Hubo jugadores muy afectados en estas primeras horas de acción (la eslovena Dalila Jakupovic fue la más afectada y se retiró en su partido de primera ronda), pero otros no padecieron la contaminación. Facundo Mena (204º), otro de los argentinos en la qualy, contó: "En mi caso no he tenido problemas con el smog, no se me dificultó para jugar ni para entrenar, lo hice durante dos o tres días con humo y en ningún momento sentí molestias ni me picaron los ojos. A Andrea Collarini sé que sí. En mi caso no tuve problemas. Los del torneo recomendaron que no entrenáramos hasta cierto horario, pero algunos fueron igual". Tal como dijo el jugador de Temperley, Collarini (190º) sí sintió alguna molestia en su derrota de la primera ronda de la clasificación: "No creo que el humo me haya repercutido en mi partido. Sí, después de entrar en calor a las 8 de la mañana, vino una persona del torneo para recomendarnos no jugar. Me picaban un poco los ojos. Después sí tuve algunos dolores de cabeza".

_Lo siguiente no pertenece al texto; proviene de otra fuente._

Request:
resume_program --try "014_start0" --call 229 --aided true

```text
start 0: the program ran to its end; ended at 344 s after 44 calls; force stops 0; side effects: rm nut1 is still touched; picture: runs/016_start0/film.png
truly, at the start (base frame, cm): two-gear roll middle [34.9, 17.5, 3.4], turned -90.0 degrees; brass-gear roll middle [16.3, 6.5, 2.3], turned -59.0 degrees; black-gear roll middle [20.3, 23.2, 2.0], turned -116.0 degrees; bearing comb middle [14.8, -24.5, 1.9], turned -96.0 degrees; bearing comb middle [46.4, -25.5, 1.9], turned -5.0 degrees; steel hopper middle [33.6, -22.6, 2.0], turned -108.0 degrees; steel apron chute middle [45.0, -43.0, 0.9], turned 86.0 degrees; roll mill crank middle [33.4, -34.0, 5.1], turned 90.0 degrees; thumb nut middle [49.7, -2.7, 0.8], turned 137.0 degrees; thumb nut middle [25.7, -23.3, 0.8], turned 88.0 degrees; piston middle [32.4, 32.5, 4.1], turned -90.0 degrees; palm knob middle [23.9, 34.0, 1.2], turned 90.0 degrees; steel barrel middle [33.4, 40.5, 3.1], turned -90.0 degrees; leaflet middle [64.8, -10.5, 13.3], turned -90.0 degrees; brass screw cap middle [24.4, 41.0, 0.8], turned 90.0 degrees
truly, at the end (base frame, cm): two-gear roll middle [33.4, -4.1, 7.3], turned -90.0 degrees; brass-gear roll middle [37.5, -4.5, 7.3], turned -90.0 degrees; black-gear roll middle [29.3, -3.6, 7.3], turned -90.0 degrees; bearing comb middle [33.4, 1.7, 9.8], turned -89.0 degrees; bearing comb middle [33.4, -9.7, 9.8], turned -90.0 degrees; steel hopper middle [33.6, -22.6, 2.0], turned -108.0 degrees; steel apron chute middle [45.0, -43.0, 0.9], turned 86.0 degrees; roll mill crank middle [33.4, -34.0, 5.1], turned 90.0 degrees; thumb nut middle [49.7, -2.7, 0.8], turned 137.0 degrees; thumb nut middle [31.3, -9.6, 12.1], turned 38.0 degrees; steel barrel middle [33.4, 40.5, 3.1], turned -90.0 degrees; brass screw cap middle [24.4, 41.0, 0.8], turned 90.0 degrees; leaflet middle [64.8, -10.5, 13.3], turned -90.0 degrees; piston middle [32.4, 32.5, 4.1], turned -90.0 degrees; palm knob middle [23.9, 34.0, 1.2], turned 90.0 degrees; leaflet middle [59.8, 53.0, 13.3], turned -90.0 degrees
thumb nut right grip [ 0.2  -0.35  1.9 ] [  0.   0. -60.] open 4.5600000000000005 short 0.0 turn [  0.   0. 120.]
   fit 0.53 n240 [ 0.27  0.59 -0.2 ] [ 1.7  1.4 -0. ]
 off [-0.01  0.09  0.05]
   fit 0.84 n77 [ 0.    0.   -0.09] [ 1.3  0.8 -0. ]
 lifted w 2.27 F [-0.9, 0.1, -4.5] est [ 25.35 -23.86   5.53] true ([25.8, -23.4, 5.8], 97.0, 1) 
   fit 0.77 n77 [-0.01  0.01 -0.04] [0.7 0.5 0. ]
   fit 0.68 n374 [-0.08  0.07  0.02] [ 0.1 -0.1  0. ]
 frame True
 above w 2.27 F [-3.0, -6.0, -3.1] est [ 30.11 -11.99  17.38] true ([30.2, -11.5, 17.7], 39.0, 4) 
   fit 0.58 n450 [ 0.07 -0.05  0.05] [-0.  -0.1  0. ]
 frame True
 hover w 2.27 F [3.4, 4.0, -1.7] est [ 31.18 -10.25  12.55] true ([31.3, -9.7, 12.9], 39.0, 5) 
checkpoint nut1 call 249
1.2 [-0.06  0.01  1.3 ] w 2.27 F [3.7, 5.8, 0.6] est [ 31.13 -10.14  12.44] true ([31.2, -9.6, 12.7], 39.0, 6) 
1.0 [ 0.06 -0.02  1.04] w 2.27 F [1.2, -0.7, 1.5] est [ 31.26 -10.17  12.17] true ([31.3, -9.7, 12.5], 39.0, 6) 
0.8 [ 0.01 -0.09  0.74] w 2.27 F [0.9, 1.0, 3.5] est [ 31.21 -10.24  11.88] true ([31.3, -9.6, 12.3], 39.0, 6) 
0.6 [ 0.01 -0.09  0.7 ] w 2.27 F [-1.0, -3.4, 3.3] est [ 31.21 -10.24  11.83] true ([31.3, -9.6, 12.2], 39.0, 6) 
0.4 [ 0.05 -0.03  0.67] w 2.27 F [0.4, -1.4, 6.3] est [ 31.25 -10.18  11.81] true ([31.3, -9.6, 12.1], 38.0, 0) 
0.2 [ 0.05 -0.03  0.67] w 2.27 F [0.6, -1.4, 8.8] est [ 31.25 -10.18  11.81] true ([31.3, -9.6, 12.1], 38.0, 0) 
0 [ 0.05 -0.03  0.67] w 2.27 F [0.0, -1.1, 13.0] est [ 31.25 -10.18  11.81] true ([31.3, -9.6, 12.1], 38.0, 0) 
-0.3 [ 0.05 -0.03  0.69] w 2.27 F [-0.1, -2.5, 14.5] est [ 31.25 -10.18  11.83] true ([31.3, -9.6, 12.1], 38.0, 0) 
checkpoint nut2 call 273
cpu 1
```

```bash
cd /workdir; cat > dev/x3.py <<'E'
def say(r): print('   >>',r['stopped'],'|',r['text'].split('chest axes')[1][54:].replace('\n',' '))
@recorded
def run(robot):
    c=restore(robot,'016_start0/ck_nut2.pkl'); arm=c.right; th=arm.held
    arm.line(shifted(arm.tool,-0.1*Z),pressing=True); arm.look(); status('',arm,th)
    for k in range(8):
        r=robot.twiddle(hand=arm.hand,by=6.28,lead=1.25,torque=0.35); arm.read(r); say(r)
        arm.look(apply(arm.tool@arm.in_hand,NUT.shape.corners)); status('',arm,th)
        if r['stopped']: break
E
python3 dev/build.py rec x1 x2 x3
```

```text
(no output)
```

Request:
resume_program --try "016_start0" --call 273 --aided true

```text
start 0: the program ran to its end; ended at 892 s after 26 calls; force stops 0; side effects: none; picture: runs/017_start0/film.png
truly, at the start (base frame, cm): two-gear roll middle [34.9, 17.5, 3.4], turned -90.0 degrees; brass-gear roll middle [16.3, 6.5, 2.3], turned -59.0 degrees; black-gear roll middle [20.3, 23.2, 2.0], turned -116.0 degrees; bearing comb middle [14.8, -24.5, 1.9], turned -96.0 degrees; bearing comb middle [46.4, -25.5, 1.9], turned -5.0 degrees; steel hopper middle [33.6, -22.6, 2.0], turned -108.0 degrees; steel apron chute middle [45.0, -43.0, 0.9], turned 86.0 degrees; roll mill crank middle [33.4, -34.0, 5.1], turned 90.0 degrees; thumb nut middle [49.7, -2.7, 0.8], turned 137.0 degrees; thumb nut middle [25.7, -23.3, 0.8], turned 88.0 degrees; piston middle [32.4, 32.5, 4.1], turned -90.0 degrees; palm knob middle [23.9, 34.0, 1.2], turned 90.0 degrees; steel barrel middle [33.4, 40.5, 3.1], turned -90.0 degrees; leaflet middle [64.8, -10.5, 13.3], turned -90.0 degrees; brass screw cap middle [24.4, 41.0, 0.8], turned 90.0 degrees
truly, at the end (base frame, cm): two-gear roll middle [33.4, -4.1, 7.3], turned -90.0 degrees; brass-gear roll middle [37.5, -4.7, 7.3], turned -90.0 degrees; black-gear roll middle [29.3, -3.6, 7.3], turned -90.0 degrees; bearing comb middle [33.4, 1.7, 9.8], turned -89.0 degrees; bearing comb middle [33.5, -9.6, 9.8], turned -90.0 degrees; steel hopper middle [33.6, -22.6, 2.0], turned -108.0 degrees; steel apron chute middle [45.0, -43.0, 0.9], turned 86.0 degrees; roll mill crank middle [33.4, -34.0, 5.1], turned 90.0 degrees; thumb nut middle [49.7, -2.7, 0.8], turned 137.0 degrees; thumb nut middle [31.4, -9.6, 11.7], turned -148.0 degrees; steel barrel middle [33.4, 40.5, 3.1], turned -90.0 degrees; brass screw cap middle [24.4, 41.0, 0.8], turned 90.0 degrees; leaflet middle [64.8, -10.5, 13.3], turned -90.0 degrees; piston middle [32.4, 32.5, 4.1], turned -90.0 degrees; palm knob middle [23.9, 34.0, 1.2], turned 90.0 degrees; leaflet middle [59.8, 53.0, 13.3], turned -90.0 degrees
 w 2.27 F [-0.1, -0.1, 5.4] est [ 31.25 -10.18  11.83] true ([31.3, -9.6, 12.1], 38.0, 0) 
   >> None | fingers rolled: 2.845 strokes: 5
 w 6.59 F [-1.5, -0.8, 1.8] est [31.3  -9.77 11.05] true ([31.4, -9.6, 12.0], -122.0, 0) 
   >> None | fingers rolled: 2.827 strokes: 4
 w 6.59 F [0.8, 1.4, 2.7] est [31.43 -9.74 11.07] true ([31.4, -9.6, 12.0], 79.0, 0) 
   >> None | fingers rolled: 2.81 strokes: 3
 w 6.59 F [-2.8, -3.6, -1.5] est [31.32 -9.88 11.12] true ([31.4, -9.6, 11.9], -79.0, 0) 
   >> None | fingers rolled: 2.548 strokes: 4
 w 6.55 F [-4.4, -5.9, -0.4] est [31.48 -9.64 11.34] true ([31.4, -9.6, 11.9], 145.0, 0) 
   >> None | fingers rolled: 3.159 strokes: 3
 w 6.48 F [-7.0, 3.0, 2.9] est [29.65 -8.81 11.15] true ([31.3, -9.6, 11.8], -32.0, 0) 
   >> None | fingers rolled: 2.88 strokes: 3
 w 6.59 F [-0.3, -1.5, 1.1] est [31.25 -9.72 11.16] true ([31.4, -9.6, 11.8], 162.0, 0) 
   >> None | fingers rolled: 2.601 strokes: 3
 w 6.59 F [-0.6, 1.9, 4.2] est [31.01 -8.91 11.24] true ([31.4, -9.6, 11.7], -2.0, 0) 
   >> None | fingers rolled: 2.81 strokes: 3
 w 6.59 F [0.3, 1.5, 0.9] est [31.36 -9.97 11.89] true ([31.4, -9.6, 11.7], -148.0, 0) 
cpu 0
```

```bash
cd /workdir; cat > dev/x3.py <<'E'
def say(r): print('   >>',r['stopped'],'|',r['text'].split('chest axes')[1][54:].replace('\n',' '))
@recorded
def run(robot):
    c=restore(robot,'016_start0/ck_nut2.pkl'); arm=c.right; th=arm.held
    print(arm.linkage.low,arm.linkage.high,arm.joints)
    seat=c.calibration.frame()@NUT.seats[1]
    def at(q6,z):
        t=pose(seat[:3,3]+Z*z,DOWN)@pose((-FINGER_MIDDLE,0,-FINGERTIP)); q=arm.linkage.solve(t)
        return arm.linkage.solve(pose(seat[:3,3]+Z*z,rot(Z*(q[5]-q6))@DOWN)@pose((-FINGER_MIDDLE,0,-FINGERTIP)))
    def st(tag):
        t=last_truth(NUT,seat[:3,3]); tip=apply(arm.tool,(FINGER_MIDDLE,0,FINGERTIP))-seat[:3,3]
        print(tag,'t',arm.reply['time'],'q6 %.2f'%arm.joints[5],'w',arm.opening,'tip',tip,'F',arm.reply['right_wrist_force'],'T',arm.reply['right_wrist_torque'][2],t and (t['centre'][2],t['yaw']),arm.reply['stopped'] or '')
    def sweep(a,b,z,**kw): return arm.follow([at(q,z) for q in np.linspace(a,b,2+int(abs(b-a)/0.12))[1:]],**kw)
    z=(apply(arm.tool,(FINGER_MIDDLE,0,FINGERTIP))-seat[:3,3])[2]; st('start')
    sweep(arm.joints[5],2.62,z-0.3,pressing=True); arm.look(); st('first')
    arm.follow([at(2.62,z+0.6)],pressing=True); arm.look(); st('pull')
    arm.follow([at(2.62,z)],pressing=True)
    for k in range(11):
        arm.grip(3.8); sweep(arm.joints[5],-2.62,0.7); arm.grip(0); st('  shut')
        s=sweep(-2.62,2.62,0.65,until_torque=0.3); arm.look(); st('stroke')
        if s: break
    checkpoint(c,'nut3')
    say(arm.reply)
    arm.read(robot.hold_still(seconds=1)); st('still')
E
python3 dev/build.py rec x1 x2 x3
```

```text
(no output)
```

Otro de los protagonistas argentinos que por estas horas se encuentran en Melbourne es Diego Moyano, que después de una extensa experiencia en la USTA (Asociación de Tenis de los Estados Unidos), se vinculó recientemente al sudafricano Kevin Anderson como su entrenador. ¿Cuál es su experiencia en estos primeros días en la ciudad? "El viento estaba trayendo el humo de los incendios y estaba complicado. Pero ahora cambió y aclaró. Es una situación difícil porque no es normal, en Melbourne no pasaba nunca. Ahora se calmó, supuestamente hay dos o tres días que debería estar bien y la semana que viene, también. Se está viviendo una situación difícil por los incendios. Personalmente, salí a correr, estuve al aire libre y no me pasó nada, no me faltó el aire. En el río hay gente haciendo kayak. Sé que algunos equipos de fútbol suspendieron las prácticas por el smog, pero solamente por algunas horas".

Varias figuras del tour, como Roger Federer, Rafael Nadal, Djokovic, Nick Kyrgios, Alex Zverev y Stefanos Tsitsipas, participaron de una exhibición para recaudar dinero en beneficio de la causa "Rally for Relief (Reunión por el alivio)", que encabeza la Cruz Roja local. Además, Rafa y Roger donaron 250.000 dólares australianos. Pese a ello, las dos leyendas recibieron críticas de un tenista de la qualy. El canadiense Brayden Schnur, 103º y 24 años, superó la primera ronda sintiendo sequedad en su garganta y dijo sentirse decepcionado porque el suizo y el español no tomaron posiciones firmes: "Son un poco egoístas al pensar en ellos mismos y en sus carreras (...) No están pensando en el deporte en sí mismo". El francés Nicolas Mahut, asimismo, ironizó publicando en Instagram una foto suya con una mascarilla y la frase: "Listo para la primera rueda".

Los organizadores del Australian Open están recibiendo críticas, pero se defienden diciendo que están continuamente monitoreando las condiciones del aire y que cancelarán el juego cuando la nube sea tóxica.